28 Sep The Buildings of the Past, Scanned by the Technology of the Future
Feldman Land Surveyor’s Director of 3D Services, Steve Wilkes describes the 3D technology used to laser scan Saint Luke Chapel and Ionic Hall.
Boston’s hidden spaces always manage to surprise. This is continues to be true in the case of Saint Luke’s Chapel and the Ionic Hall in Roxbury, only a mile from our new office and yet unknown and unseen by most of us at Feldman.
Working with HBI and the Diocese of Saint John and Saint James, we began the 3D laser scanning of these two buildings to help enable their rehabilitation and provide the best possible starting point for the project team. As part of Feldman’s ‘Scanning Historic Boston’ Pro Bono program, the exterior of both buildings, and main interior space of the chapel were surveyed with high definition laser scanning.
Laser scanning is an approach to documenting the built environment, and historic structures specifically that provides highly detailed 3D representations of building to high levels of accuracy. A laser scanner may look like a bulky camera or conventional survey instrument as it sits on a tripod inside or outside a building. What it produces though enables engaging with a structure in a completely different way.
The scanner, in this case our Leica ScanStation P40, sends out a low power laser in 360 degrees as it rotates around and 290 degrees over the top.

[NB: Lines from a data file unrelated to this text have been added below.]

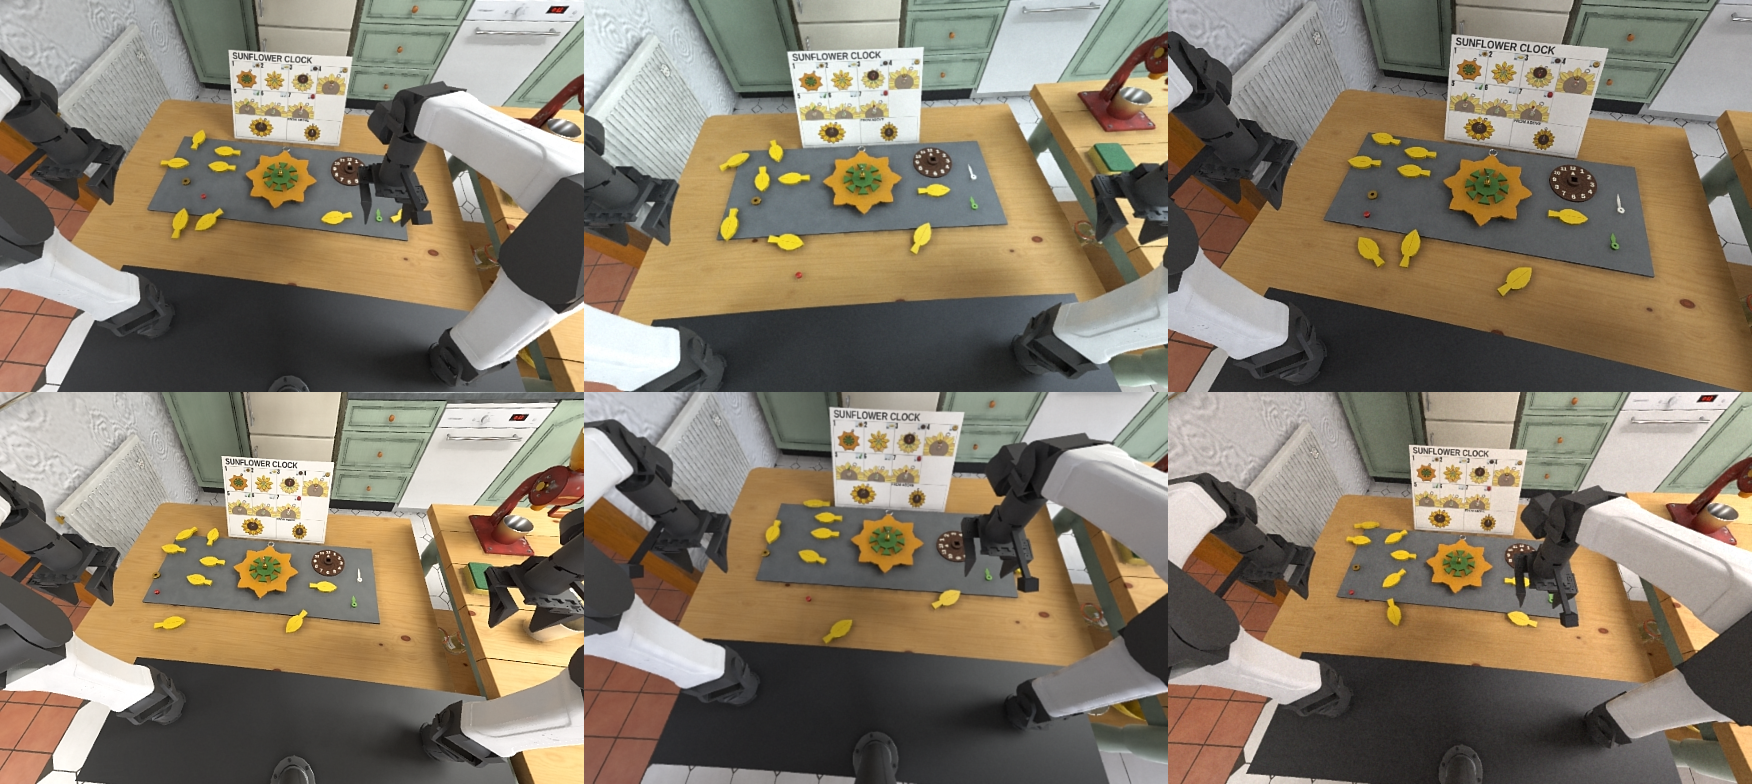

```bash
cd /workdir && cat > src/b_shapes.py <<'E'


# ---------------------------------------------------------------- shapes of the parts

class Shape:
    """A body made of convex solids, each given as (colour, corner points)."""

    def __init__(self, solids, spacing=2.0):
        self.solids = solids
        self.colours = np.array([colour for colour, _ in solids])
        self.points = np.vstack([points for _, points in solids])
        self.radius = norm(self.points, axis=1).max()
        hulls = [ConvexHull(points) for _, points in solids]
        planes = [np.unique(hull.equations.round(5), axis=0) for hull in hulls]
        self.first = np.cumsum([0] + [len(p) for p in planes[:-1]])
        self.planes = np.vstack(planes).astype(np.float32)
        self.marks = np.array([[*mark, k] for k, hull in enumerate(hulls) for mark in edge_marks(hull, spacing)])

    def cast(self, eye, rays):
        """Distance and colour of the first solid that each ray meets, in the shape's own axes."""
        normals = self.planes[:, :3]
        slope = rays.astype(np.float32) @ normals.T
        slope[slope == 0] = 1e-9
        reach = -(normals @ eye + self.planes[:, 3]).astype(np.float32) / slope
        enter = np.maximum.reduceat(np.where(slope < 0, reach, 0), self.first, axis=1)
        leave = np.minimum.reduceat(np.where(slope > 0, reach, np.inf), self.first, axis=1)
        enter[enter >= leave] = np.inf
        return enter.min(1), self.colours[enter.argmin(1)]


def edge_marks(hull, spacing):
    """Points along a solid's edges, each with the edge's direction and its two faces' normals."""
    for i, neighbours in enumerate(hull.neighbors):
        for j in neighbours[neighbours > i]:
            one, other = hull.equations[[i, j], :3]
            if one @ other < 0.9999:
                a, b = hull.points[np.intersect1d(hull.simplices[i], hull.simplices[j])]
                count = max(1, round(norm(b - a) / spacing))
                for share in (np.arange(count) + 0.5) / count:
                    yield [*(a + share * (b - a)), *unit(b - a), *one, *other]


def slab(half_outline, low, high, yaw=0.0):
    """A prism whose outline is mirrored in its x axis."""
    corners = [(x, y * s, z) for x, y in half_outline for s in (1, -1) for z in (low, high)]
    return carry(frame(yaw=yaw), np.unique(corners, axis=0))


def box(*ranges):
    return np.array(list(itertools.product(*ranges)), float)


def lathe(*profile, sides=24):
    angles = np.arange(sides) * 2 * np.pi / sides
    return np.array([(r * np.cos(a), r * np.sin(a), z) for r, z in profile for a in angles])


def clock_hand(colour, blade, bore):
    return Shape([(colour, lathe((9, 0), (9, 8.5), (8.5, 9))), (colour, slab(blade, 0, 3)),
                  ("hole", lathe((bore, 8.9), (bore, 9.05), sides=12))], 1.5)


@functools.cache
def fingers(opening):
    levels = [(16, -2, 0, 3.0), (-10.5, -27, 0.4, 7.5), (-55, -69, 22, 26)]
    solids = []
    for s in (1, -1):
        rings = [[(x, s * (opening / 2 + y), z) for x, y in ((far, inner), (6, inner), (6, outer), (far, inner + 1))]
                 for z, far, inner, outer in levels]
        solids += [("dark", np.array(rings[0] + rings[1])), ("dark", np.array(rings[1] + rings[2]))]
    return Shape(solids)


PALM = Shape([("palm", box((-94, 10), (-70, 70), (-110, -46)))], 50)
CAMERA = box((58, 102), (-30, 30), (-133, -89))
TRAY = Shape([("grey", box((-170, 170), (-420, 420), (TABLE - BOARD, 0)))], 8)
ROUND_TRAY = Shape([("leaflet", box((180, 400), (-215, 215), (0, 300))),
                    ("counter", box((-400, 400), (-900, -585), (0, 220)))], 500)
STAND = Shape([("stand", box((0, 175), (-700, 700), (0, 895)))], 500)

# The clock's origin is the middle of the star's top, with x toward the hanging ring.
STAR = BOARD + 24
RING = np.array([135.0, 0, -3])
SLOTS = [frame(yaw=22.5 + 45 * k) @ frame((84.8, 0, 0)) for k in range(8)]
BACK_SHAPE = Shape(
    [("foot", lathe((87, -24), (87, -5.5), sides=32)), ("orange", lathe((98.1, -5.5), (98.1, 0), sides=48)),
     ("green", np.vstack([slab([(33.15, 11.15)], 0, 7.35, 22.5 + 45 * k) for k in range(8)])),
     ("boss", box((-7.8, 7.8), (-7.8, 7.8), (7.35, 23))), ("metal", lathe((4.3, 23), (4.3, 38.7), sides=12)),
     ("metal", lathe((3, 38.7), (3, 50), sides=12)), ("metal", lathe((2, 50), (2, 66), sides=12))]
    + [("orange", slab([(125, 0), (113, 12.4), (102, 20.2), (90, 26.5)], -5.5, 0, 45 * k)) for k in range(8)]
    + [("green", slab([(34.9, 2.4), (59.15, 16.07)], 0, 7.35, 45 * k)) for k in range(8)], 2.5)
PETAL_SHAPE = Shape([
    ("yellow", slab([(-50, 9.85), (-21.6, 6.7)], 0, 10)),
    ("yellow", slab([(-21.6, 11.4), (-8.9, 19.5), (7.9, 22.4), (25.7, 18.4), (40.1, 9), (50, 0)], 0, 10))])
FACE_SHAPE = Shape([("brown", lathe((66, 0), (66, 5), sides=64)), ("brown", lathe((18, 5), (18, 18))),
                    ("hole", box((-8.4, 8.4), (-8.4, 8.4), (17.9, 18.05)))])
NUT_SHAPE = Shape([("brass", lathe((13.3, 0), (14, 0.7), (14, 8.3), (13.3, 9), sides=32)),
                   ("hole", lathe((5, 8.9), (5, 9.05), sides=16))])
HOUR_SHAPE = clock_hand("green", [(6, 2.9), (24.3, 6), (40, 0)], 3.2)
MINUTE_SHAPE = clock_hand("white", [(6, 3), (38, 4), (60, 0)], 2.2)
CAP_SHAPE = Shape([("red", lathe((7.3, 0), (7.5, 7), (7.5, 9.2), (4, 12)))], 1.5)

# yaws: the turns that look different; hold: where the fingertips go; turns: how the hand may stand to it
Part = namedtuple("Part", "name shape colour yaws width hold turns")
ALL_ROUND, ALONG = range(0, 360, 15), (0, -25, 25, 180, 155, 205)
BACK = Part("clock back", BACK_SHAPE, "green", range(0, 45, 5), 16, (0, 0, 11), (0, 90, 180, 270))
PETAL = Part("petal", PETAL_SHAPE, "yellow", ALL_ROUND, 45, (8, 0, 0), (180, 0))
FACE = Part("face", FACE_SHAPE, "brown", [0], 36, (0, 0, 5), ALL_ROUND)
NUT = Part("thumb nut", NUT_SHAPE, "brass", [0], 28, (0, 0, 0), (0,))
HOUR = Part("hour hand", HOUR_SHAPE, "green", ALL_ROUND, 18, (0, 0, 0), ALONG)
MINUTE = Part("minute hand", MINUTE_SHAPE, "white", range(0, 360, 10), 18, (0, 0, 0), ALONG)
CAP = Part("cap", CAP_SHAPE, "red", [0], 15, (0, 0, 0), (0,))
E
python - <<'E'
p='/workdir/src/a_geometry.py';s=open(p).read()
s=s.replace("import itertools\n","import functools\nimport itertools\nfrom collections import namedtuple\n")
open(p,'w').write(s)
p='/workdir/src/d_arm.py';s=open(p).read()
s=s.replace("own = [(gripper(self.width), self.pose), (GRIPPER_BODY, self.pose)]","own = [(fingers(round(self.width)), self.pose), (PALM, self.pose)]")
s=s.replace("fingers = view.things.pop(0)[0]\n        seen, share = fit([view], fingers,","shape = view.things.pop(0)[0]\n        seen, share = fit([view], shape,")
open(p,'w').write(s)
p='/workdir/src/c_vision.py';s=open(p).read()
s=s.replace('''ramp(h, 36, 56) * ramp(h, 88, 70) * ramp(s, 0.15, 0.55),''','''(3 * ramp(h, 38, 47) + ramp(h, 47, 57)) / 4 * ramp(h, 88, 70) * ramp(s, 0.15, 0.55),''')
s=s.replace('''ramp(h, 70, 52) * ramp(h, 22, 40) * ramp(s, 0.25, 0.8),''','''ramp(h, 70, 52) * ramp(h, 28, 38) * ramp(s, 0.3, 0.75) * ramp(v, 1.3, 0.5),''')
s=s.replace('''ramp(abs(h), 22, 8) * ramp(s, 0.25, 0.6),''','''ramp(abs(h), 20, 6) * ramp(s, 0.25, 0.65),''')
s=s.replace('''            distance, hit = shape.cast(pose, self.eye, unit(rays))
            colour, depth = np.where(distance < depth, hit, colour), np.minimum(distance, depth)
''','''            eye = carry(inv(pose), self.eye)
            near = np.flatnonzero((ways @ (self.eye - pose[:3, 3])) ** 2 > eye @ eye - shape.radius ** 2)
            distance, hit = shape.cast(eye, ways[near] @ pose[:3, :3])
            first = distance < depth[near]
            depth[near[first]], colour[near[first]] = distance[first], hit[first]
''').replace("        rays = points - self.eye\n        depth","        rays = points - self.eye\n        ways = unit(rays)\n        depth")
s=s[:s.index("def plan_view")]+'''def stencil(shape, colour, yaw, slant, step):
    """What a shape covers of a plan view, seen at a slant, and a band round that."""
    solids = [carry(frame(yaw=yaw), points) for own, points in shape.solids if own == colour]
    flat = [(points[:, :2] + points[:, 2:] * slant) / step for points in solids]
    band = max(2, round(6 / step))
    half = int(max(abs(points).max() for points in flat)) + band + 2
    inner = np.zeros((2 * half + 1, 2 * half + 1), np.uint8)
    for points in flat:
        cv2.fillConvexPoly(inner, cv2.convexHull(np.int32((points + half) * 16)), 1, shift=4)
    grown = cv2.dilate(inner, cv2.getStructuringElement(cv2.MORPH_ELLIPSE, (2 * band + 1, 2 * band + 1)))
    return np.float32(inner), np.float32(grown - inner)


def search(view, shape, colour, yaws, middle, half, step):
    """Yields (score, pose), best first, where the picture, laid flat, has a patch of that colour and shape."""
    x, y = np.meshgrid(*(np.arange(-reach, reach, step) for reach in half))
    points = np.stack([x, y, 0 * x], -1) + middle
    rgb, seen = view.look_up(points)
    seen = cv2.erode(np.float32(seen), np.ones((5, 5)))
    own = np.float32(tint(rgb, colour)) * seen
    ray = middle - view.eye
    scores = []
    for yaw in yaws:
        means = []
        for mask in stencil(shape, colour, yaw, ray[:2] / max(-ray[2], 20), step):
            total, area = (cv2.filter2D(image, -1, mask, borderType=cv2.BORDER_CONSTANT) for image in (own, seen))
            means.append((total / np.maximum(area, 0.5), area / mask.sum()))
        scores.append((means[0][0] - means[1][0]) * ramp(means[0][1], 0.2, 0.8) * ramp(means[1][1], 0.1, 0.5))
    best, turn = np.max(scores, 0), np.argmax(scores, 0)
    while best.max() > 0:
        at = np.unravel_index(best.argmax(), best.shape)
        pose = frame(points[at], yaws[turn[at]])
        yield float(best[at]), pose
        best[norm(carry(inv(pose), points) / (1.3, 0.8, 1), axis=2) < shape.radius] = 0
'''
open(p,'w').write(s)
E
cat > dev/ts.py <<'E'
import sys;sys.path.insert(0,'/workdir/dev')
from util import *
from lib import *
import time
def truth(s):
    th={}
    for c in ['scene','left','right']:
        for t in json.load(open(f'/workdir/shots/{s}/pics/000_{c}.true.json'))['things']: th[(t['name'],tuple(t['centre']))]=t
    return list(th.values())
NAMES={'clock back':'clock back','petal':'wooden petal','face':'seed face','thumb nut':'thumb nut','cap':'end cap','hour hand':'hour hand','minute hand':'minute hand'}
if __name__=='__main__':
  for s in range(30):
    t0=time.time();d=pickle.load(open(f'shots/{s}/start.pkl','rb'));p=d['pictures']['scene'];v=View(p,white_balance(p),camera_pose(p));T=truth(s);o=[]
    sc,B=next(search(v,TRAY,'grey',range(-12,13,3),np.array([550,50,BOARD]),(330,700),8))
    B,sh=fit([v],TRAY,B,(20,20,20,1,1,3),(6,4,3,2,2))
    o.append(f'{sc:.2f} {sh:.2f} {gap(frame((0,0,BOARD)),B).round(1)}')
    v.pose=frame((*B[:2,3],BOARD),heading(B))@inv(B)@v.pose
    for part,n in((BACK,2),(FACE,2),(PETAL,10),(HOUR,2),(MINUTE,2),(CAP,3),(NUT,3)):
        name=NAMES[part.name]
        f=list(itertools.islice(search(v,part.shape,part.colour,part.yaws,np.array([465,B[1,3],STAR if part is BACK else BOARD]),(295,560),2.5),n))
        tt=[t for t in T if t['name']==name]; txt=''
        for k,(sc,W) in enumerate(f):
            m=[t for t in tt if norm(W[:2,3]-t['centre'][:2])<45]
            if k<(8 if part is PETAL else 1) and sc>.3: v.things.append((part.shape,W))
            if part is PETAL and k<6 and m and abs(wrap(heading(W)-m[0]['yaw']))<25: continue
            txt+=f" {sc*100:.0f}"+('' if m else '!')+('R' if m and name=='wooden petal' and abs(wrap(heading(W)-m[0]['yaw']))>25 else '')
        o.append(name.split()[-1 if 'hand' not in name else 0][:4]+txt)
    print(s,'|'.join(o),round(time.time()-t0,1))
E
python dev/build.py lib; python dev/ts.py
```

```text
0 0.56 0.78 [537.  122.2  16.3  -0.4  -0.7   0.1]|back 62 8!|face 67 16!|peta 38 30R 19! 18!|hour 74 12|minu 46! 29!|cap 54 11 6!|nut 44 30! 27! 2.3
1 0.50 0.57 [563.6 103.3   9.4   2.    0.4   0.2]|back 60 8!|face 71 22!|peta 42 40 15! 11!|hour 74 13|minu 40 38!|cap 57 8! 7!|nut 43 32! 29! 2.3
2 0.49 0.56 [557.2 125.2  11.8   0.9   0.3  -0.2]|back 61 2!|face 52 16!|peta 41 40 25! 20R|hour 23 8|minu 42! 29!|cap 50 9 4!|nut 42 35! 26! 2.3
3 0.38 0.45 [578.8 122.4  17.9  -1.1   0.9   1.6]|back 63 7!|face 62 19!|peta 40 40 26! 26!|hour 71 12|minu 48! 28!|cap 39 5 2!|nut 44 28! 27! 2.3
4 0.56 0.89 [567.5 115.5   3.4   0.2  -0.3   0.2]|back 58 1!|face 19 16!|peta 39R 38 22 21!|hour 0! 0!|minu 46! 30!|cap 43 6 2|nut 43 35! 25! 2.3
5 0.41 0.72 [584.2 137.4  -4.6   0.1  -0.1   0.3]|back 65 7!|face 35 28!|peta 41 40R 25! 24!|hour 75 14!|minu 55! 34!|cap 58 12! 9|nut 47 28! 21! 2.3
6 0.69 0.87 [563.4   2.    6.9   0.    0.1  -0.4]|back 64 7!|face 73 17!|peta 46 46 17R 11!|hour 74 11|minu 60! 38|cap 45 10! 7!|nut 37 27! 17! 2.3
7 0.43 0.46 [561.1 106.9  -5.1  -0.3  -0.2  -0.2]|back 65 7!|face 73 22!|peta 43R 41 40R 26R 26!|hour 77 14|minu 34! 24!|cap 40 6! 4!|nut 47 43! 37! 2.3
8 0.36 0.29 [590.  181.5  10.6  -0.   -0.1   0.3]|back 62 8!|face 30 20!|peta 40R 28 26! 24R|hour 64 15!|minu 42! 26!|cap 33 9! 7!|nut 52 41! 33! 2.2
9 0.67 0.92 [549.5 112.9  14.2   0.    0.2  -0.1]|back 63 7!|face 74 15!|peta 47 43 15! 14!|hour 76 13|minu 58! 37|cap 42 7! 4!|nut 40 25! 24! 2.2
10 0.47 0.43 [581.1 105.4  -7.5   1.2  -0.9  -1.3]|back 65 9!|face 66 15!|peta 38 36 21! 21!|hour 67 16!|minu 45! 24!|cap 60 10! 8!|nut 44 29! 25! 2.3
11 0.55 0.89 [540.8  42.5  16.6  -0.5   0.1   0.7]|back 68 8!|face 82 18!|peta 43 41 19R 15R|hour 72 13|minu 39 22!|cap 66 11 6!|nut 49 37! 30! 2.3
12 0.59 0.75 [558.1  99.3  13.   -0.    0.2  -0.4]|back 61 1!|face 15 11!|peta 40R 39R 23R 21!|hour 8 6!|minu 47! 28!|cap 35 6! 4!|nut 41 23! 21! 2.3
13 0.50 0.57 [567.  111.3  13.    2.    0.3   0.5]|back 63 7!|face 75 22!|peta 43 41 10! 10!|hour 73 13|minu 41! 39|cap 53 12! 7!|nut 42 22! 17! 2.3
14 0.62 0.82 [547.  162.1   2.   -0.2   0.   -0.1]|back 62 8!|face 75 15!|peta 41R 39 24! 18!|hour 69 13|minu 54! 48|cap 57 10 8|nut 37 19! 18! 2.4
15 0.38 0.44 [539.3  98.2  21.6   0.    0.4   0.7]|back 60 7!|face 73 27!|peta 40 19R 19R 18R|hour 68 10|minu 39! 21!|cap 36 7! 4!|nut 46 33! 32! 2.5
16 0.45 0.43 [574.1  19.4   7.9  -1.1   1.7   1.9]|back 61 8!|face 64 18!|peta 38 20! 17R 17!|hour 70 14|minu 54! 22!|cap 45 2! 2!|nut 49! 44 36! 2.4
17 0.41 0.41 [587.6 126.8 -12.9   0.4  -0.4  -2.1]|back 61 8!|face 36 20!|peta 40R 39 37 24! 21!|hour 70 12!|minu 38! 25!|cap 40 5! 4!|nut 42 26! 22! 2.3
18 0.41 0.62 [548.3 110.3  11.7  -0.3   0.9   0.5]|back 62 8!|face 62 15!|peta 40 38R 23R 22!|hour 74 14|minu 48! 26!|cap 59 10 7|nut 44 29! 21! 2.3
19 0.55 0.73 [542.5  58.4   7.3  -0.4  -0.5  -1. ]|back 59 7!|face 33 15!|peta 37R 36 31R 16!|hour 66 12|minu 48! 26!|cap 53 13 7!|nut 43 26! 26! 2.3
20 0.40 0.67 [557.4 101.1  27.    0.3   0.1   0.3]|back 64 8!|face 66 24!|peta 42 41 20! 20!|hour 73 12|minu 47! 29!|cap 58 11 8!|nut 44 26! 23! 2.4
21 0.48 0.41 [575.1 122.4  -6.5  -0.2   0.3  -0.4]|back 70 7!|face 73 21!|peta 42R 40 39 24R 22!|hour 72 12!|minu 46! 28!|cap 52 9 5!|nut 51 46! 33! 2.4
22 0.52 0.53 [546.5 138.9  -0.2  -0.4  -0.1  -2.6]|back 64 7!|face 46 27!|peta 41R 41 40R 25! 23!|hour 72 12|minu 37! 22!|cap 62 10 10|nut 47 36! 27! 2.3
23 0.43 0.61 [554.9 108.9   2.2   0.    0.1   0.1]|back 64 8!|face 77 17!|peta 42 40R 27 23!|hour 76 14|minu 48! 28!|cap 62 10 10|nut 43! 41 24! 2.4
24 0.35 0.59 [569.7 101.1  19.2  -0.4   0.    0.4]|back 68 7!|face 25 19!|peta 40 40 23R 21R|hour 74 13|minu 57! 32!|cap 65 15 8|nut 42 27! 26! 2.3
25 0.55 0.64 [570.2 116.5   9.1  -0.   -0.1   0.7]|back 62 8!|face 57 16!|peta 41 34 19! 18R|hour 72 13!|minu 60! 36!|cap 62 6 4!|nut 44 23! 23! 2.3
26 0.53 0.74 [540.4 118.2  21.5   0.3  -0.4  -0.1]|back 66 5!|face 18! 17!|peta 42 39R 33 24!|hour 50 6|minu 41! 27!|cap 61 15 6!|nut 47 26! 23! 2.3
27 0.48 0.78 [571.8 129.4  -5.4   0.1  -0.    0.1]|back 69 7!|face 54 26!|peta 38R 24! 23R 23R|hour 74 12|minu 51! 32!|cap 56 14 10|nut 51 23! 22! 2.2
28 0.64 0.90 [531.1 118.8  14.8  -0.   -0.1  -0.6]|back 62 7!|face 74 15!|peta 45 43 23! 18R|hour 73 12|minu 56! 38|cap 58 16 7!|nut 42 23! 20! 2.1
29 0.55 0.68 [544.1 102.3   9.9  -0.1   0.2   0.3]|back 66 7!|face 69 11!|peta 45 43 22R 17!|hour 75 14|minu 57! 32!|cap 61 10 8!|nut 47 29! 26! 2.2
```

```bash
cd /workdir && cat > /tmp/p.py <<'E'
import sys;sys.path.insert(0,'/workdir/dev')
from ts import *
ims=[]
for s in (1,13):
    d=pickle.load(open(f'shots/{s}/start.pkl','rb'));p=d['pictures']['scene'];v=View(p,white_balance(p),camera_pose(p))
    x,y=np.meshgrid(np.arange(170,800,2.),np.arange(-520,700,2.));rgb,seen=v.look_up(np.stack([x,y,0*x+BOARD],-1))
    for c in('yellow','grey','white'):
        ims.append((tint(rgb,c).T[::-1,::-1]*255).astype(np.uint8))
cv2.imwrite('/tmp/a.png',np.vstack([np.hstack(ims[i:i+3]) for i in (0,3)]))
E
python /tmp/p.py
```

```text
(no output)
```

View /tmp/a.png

As the laser bounces back to the scanner it records millions of highly accurate and precise measurements, creating a ‘cloud’ of points that can look like a solid model or photograph. By setting the scanner up in different locations in and around a building, and linking them together, a recreation of the real existing conditions of a site can be put together.
The end result of this is a 3D point cloud model showing a building in more detail than previously possible. It gives a design team the possibility to create plans, sections, reflected ceiling plans, and profiles at any point of importance. It can form the basis of Building Information Models (BIM), that enhance the design, development, and management of a building or project, while at the same time, giving early insight in to unexpected conditions and potential problems that may previously have gone unnoticed.
For the Ionic Hall and Saint Luke’s Chapel, the first pass through the data yields positive signs for the varying phases of both buildings, with remarkably plumb walls, solid brickwork, stone carving, and interior paneling. As we continue to build upon this first phase of survey and provide the foundation for revitalization of both buildings, we know we can return to this same cloud of information time and time again for many of the questions we’ve yet to ask.